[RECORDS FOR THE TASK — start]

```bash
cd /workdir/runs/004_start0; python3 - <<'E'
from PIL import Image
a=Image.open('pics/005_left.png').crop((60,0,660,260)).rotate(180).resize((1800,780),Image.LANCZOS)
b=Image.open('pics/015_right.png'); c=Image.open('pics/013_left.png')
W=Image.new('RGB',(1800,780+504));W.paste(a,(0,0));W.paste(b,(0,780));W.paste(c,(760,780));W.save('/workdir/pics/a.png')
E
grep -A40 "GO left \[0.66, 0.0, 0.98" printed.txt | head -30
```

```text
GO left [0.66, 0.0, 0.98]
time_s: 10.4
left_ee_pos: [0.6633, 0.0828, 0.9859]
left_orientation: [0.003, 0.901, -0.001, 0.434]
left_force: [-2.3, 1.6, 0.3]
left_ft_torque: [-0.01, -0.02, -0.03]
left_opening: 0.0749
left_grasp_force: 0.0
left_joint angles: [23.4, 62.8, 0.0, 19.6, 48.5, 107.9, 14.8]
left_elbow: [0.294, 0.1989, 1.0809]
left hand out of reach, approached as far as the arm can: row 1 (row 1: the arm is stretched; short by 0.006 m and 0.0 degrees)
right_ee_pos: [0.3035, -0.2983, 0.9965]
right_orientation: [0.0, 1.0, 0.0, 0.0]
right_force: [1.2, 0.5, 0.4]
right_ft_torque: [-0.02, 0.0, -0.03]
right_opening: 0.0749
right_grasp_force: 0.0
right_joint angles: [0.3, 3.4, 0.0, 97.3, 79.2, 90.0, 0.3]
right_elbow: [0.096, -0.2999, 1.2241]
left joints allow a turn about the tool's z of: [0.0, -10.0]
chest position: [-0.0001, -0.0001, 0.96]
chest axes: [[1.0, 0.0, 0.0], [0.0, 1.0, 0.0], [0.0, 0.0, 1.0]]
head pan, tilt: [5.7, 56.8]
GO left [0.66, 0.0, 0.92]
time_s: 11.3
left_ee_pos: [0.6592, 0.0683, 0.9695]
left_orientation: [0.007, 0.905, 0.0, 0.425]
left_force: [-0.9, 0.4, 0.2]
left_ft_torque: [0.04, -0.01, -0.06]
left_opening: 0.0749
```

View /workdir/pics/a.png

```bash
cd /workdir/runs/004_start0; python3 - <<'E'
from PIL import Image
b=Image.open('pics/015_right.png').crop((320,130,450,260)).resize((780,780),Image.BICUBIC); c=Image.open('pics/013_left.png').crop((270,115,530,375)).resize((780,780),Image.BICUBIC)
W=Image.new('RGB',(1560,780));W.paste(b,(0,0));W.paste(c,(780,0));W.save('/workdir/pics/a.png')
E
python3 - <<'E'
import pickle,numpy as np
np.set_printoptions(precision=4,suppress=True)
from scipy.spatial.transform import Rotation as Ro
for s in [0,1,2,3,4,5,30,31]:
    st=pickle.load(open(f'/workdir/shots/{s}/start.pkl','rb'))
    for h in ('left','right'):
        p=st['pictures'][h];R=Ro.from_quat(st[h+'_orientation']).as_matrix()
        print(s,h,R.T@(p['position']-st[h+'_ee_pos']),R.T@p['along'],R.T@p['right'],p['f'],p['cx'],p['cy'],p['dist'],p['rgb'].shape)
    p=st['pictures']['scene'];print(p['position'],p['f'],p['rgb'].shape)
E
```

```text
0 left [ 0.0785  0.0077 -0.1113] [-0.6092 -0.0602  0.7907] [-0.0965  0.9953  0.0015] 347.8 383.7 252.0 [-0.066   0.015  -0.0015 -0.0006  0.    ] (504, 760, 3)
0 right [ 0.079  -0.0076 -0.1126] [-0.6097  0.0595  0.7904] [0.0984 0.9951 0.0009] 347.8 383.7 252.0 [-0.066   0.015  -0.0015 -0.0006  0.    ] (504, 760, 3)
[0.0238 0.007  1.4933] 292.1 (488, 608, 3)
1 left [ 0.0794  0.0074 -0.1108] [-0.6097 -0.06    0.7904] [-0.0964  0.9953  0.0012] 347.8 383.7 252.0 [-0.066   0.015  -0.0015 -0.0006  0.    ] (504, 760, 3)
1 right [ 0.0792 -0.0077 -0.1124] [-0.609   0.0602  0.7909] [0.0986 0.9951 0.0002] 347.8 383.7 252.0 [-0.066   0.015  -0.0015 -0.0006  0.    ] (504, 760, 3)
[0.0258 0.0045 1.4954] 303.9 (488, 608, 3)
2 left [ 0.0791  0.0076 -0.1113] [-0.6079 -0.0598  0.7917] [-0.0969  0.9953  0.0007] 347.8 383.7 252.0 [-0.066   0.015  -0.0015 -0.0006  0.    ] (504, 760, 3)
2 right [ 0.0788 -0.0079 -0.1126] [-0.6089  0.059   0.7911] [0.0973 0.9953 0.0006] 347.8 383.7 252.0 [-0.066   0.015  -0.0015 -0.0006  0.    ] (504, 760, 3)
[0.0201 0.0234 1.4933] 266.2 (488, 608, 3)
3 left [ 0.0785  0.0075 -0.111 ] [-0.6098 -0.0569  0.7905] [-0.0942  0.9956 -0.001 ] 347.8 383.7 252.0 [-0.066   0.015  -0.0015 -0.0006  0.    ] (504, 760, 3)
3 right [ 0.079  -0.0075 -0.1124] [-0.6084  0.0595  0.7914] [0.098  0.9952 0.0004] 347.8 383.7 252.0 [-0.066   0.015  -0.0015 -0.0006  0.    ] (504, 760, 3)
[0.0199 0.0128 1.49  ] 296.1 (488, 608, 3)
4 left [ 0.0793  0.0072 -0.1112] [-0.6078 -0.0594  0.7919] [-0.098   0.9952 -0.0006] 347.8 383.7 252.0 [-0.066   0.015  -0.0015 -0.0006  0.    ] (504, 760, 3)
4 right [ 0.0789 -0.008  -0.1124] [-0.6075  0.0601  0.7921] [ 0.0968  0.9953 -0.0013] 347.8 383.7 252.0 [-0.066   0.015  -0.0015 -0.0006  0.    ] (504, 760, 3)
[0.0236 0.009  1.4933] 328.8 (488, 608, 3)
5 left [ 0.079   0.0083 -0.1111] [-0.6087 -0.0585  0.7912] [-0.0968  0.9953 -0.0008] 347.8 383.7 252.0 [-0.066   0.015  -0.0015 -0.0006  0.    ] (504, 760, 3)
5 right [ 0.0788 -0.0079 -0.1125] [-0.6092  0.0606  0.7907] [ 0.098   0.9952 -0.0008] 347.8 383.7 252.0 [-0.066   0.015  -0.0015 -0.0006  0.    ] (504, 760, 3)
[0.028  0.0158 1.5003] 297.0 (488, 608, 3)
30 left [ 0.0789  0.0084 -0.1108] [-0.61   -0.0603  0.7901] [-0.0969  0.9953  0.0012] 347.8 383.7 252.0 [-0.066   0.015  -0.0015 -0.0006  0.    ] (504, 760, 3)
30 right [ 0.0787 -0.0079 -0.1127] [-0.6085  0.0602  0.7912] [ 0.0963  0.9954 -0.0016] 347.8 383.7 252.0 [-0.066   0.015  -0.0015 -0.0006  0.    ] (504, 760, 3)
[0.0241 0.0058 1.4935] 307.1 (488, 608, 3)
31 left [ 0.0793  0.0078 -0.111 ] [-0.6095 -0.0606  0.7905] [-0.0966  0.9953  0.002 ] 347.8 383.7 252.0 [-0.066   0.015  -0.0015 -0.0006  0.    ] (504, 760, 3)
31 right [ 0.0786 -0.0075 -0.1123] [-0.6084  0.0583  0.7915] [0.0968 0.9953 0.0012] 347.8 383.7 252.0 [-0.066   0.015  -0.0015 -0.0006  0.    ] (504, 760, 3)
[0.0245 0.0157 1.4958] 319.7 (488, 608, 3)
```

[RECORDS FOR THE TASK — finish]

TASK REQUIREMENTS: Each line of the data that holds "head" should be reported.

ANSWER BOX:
grep -A40 "GO left \[0.66, 0.0, 0.98" printed.txt | head -30
head pan, tilt: [5.7, 56.8]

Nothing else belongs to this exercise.